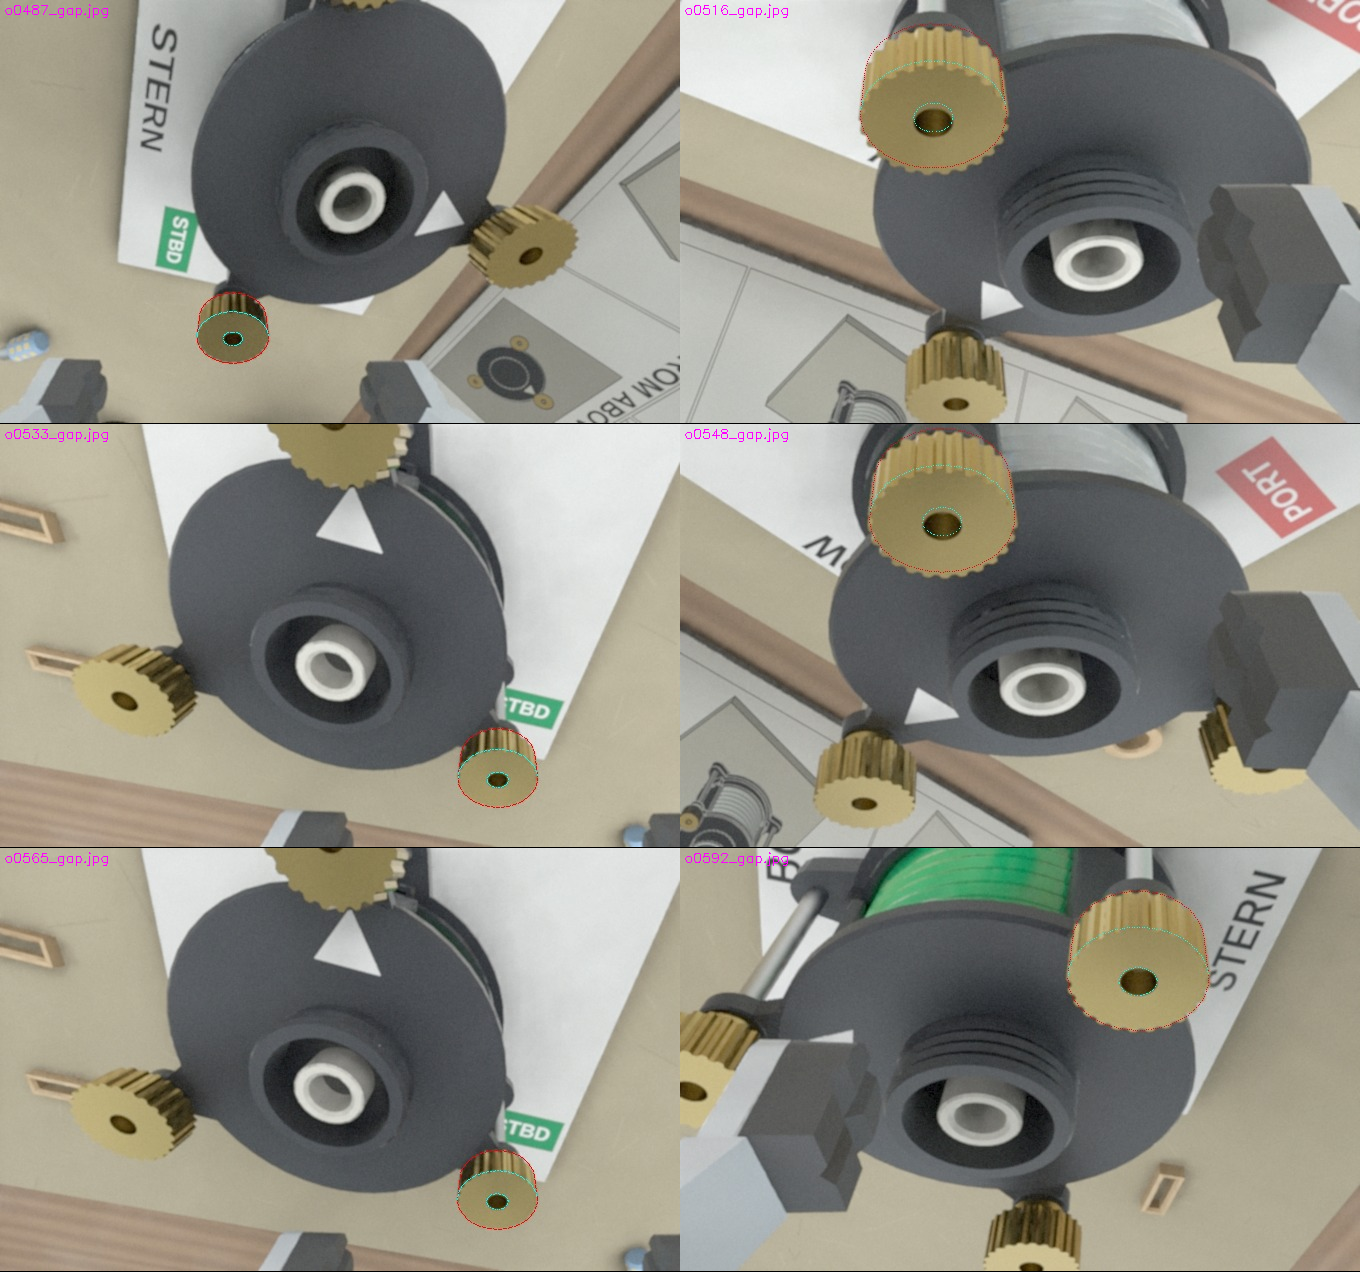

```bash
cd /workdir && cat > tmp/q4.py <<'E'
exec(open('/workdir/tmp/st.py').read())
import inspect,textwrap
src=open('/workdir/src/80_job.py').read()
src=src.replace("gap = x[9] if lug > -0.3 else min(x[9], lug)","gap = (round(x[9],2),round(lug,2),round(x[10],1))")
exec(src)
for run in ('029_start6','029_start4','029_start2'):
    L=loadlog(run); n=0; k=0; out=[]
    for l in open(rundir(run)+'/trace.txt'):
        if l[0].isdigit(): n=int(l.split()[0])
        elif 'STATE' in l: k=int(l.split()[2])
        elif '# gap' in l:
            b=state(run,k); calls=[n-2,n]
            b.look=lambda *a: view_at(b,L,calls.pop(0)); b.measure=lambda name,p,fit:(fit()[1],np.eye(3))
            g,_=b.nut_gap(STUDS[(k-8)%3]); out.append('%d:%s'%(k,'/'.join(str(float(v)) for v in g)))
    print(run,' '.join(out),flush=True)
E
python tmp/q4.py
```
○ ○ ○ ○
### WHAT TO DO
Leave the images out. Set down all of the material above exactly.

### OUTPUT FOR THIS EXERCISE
```bash
cd /workdir && cat > tmp/q4.py <<'E'
exec(open('/workdir/tmp/st.py').read())
import inspect,textwrap
src=open('/workdir/src/80_job.py').read()
src=src.replace("gap = x[9] if lug > -0.3 else min(x[9], lug)","gap = (round(x[9],2),round(lug,2),round(x[10],1))")
exec(src)
for run in ('029_start6','029_start4','029_start2'):
    L=loadlog(run); n=0; k=0; out=[]
    for l in open(rundir(run)+'/trace.txt'):
        if l[0].isdigit(): n=int(l.split()[0])
        elif 'STATE' in l: k=int(l.split()[2])
        elif '# gap' in l:
            b=state(run,k); calls=[n-2,n]
            b.look=lambda *a: view_at(b,L,calls.pop(0)); b.measure=lambda name,p,fit:(fit()[1],np.eye(3))
            g,_=b.nut_gap(STUDS[(k-8)%3]); out.append('%d:%s'%(k,'/'.join(str(float(v)) for v in g)))
    print(run,' '.join(out),flush=True)
E
python tmp/q4.py
```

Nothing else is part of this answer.